Where the move to computer does make itself felt, it always weakens the experience. The game's methodical pace is slowed down further by having to wait for all the marines to finish clanking through their moves before the turn can end. Control is twitchy, meaning it's easy to end up with marines facing the wrong way or leaving themselves exposed, forcing the player to either waste more action points or use a controversial "undo" command that seems to have been implemented precisely because such occasions keep occurring. A less empirical, but no less damaging, problem: the game just isn't as tense or scary. It feels sterile and mechanical, a cover version rather than a new composition inspired by a classic.

It's a pretty ugly game, too, with lots of attention lavished on the characters - those digital versions of the hand-painted miniatures - but very little on environments, animation or even basic things like collision detection. The result is a game that swings from acceptable to jerky mess and back again as the camera swoops in for ill-advised cinematic kill shots that are so clumsy they bleed the excitement out of the game rather than ramping it up. Characters glitch through walls and doors, everything flickers and jerks. Top-notch blockbuster gloss isn't required, but Space Hulk takes so little pride in its presentation that it can't help but irritate.

Online multiplayer is decent - when you can get a match going that doesn't end with a stranger forfeiting in the first five minutes - and the offline hot-seat two-player mode has improved in the two weeks since launch: the number of Genestealers hidden behind a blip was originally on display for both players to see, thus completely breaking one of the game's key tactical mechanisms. Now, only the Genestealer player can opt to reveal the numbers, having made sure their opponent isn't looking.

Space Hulk is clearly born of a deep and abiding love for the original game, but beyond that nostalgia, it's unclear what Full Control brings to the franchise

More campaigns are promised as DLC. At the moment, all you can buy is new skins for the Genestealers.

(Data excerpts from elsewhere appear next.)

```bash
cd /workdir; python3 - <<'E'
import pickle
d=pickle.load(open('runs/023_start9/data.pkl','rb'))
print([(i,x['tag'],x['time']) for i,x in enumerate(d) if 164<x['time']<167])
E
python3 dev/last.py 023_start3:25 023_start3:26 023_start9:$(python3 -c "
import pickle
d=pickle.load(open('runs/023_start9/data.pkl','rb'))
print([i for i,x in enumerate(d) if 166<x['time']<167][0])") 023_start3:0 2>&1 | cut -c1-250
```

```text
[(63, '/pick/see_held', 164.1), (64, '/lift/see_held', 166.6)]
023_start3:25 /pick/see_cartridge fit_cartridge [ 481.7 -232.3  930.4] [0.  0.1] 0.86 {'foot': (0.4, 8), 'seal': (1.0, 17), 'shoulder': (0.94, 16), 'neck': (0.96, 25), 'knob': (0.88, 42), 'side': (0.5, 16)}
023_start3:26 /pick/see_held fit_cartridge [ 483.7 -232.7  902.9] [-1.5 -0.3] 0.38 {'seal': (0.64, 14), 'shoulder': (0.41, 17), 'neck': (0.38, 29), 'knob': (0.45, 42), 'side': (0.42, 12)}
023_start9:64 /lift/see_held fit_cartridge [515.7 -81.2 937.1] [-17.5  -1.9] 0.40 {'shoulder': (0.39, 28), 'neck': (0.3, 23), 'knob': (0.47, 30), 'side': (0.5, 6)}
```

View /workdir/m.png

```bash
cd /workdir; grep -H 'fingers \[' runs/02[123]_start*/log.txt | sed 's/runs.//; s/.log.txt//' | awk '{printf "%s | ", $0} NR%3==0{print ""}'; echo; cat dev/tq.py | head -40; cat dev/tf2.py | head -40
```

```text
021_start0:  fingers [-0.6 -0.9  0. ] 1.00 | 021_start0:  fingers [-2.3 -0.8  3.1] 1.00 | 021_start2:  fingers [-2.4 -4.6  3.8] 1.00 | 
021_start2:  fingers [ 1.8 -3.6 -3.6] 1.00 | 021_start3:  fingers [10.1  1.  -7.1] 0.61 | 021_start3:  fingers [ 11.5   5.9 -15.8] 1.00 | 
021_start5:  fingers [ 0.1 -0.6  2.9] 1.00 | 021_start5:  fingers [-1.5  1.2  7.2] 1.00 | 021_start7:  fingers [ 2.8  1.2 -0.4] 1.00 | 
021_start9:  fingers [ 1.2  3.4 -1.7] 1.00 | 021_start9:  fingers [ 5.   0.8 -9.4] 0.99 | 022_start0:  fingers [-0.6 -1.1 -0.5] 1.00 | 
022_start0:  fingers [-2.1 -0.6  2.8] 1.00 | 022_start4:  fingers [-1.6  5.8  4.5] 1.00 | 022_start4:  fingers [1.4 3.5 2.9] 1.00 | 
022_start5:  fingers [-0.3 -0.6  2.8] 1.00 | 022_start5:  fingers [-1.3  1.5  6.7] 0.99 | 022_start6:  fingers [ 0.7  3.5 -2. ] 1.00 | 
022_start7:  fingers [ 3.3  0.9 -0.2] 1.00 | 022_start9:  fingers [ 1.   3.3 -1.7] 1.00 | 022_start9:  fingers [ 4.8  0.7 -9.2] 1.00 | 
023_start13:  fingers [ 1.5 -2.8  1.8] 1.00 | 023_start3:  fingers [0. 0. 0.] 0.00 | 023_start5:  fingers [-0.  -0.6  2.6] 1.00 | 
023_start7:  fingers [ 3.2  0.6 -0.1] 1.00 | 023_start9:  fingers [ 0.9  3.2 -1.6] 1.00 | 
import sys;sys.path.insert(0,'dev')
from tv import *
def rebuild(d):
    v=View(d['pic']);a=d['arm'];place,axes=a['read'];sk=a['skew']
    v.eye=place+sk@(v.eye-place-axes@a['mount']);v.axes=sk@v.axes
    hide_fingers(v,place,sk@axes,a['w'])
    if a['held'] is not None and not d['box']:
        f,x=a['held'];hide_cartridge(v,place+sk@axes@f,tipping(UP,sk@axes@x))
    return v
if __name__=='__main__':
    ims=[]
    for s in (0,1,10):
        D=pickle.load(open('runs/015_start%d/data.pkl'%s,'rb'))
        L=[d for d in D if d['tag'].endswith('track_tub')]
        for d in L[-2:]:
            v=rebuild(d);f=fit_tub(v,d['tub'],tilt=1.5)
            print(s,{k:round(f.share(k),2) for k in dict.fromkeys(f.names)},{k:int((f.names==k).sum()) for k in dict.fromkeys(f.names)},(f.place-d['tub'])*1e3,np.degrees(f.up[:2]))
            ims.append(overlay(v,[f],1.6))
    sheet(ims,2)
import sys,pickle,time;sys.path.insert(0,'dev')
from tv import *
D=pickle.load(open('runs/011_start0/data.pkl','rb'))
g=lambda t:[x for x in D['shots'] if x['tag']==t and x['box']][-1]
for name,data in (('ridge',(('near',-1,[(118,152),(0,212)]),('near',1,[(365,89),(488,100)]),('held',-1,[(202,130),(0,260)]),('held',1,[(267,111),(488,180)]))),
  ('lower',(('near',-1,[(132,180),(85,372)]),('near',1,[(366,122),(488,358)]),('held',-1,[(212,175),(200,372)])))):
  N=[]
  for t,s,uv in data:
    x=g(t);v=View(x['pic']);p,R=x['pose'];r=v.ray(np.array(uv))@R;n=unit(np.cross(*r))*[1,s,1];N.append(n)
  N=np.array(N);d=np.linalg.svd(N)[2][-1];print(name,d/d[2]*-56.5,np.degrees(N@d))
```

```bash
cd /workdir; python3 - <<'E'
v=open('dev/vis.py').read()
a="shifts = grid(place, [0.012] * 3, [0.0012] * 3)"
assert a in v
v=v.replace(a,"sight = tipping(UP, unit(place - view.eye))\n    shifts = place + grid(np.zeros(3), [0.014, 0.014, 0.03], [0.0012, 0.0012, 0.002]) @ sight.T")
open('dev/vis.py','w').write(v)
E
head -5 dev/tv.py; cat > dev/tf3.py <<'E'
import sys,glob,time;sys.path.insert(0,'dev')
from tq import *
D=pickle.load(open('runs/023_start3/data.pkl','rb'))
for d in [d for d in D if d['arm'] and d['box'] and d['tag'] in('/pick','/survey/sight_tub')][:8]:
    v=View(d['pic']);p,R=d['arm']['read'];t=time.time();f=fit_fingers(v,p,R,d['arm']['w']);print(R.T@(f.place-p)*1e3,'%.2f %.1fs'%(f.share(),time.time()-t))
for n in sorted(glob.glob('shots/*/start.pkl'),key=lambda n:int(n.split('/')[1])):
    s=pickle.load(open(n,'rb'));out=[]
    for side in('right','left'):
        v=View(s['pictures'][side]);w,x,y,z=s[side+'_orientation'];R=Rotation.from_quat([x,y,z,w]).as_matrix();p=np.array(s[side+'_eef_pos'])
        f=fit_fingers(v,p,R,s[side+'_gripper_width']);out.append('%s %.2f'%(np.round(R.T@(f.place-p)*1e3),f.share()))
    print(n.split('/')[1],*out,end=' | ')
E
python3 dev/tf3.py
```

Space Hulk is clearly born of a deep and abiding love for the original game, but beyond that nostalgia, it's unclear what Full Control brings to the franchise. The game doesn't even offer a new campaign, instead basing its missions on the Sin of Damnation content from the board game. Space Hulk worked in 1989 because it was fresh and unexpected, and that in turn made it thrilling. This version is familiar and nostalgic, relying on rekindled emotion rather than generating any experiences of its own. You might as well dust off the board game.

Yes, that board game is great, but it's not hard to see areas where its design could have been enhanced by the move to keyboard and screen. There's no continuity between missions, for example, so characters killed in one will return for the next with no ill effect. There's no way to change your characters - tweaking their equipment, adding new skills - so there's no sense of progression or reward. The game is so delicately balanced in its original form that it's easy to understand why purists would balk at any changes, but without some sense of evolution - or anything to justify the move from board to screen - there's no real reason for this game to exist on computer other than the fact that, for 17 years, it didn't.

The board game has been out of print since 2009, with copies selling for over £100, so this well-intentioned but scruffy recreation is the most affordable option for fans looking to relive the experience. That quirk of the market doesn't excuse the fact that Space Hulk could have - and should have - been better than this.